Leaving the stars and the moon behind, I stood with my back to the
grate, peering into absolute blackness. I had to hunch only slightly
to keep from bumping my head against the ceiling.
The smell of damp concrete and moldering grass, not entirely
unpleasant, wafted from below.
I eased forward, sliding my feet. The smooth floor of the culvert had
only a slight pitch. After just a few yards, I stopped, afraid I would
blunder into a sudden drop-off and wind up dead or broken-backed at the
bottom.
I withdrew the butane lighter from a pocket of my jeans, but I was
reluctant to strike a flame. The light flickering along the curved
walls of the culvert would be visible from outside.
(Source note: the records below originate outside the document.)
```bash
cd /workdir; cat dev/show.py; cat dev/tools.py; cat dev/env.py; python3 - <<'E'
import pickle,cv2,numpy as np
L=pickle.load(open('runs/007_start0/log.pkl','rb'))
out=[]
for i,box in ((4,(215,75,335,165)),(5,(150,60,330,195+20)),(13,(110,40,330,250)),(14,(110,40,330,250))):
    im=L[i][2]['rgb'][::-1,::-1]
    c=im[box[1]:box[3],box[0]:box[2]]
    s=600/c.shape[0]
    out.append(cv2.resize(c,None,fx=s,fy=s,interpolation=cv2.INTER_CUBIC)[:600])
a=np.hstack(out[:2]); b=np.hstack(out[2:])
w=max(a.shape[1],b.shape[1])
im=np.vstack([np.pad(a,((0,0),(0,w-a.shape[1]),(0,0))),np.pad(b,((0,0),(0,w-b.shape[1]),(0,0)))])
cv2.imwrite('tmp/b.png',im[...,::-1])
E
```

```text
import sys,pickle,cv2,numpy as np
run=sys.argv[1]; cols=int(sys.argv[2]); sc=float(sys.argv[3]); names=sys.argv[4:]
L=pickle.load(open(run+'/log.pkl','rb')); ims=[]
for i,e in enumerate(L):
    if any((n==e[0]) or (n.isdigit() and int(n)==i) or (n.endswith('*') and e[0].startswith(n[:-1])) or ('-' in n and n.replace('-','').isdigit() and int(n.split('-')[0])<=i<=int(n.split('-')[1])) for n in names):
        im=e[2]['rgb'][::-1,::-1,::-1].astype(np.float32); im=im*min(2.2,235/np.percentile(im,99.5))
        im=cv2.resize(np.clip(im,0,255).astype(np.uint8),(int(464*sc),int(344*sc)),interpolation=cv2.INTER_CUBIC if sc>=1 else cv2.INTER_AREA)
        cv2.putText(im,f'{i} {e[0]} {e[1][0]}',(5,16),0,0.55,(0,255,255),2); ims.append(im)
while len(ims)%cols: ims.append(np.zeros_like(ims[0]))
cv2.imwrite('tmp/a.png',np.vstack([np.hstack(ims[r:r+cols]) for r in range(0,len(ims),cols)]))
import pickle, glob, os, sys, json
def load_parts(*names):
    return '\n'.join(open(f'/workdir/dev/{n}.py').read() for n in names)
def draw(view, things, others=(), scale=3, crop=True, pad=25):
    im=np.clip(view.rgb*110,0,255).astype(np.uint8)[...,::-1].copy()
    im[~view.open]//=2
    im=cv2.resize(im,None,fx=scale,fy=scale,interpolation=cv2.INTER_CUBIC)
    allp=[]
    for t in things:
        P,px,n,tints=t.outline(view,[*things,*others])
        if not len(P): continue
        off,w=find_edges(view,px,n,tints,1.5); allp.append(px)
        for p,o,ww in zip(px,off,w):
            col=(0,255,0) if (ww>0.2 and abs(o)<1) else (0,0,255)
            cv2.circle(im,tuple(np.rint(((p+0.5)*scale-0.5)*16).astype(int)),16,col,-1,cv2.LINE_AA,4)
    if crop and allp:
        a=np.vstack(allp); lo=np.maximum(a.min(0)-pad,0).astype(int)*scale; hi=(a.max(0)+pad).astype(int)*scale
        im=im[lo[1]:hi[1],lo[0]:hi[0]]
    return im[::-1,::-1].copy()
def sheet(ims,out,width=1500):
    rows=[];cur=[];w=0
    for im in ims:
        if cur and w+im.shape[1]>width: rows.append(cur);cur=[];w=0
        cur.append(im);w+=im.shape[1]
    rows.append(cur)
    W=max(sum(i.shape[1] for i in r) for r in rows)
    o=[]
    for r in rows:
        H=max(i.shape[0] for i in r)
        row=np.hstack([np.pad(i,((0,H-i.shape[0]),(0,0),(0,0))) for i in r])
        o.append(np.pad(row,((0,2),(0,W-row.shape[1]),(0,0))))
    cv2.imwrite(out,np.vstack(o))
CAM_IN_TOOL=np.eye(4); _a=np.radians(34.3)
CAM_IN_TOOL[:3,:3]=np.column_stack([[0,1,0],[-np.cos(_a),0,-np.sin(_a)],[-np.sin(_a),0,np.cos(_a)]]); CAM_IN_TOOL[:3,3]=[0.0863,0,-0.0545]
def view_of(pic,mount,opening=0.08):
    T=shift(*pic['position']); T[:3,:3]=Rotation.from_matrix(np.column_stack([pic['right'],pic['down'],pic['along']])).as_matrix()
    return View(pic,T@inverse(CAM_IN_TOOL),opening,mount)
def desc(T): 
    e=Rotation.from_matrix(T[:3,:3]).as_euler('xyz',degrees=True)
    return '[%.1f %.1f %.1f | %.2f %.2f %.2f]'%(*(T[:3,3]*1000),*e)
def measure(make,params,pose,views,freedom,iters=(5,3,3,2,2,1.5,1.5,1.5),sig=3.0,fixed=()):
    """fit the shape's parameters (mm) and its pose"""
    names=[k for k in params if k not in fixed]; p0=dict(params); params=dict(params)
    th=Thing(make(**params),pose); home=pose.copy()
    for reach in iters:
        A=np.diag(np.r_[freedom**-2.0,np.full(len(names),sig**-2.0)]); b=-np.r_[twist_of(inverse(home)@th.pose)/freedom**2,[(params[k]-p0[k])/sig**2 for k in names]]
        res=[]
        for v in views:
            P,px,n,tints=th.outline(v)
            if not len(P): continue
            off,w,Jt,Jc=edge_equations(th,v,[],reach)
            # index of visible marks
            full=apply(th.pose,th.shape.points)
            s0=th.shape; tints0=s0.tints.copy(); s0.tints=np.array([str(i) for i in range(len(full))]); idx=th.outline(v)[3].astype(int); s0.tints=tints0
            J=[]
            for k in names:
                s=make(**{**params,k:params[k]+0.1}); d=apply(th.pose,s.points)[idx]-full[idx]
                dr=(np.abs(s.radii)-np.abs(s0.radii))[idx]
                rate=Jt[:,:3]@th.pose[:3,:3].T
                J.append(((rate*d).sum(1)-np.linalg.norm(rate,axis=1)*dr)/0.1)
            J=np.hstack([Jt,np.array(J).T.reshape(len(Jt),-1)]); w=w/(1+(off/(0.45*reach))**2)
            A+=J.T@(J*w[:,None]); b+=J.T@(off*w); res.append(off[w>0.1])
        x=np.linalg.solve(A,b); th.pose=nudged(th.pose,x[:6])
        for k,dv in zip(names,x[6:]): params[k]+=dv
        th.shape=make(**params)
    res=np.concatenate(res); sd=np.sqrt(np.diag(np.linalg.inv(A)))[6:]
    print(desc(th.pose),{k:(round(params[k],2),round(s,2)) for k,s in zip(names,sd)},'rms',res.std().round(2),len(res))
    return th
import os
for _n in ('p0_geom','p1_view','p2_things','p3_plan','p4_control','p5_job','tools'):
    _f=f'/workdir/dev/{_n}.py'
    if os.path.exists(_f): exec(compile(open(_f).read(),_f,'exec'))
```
The cat called again, and its radiant eyes were all that I could see
ahead. Guessing at the distance between us, judging by the angle at
which I looked down upon the animal, I deduced that the floor of the
huge culvert continued at an increased-but not drastic-slope.
I proceeded cautiously toward the lambent eyes. When I drew close to
the creature, it turned away, and I halted at the loss of its twin
beacons.
Seconds later it spoke again. Its green gaze reappeared and fixed
unblinking on me.
Edging forward once more, I marveled at this odd experience.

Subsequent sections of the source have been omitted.